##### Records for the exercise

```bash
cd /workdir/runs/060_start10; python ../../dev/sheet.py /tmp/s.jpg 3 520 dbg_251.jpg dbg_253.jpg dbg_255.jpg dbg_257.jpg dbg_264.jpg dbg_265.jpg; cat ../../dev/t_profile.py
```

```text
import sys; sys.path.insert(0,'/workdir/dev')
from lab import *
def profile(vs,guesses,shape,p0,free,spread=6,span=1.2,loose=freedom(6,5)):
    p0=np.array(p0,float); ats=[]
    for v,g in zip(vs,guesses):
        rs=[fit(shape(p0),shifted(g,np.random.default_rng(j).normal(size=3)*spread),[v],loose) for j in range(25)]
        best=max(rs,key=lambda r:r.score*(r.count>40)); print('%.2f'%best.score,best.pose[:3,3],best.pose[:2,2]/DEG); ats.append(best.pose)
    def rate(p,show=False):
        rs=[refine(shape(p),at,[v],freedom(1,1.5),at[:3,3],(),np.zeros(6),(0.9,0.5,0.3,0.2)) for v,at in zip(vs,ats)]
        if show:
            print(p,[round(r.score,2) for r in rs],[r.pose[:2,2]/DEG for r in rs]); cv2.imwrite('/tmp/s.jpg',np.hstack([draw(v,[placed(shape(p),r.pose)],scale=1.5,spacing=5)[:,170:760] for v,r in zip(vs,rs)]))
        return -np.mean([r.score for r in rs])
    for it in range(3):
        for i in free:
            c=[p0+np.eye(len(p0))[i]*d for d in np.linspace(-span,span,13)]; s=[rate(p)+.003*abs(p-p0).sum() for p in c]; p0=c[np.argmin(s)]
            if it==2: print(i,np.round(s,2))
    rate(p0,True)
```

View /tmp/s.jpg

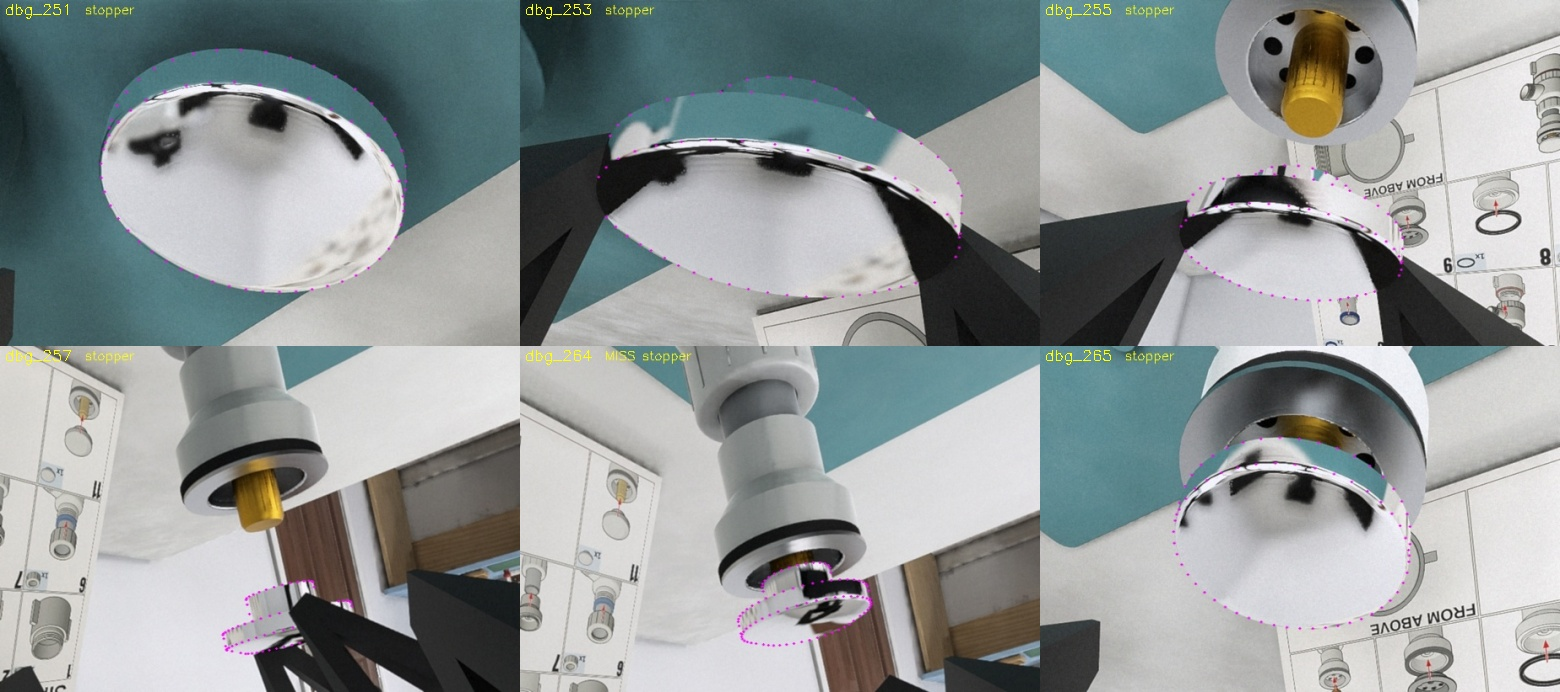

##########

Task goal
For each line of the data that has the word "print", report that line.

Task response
        best=max(rs,key=lambda r:r.score*(r.count>40)); print('%.2f'%best.score,best.pose[:3,3],best.pose[:2,2]/DEG); ats.append(best.pose)
            print(p,[round(r.score,2) for r in rs],[r.pose[:2,2]/DEG for r in rs]); cv2.imwrite('/tmp/s.jpg',np.hstack([draw(v,[placed(shape(p),r.pose)],scale=1.5,spacing=5)[:,170:760] for v,r in zip(vs,rs)]))
            if it==2: print(i,np.round(s,2))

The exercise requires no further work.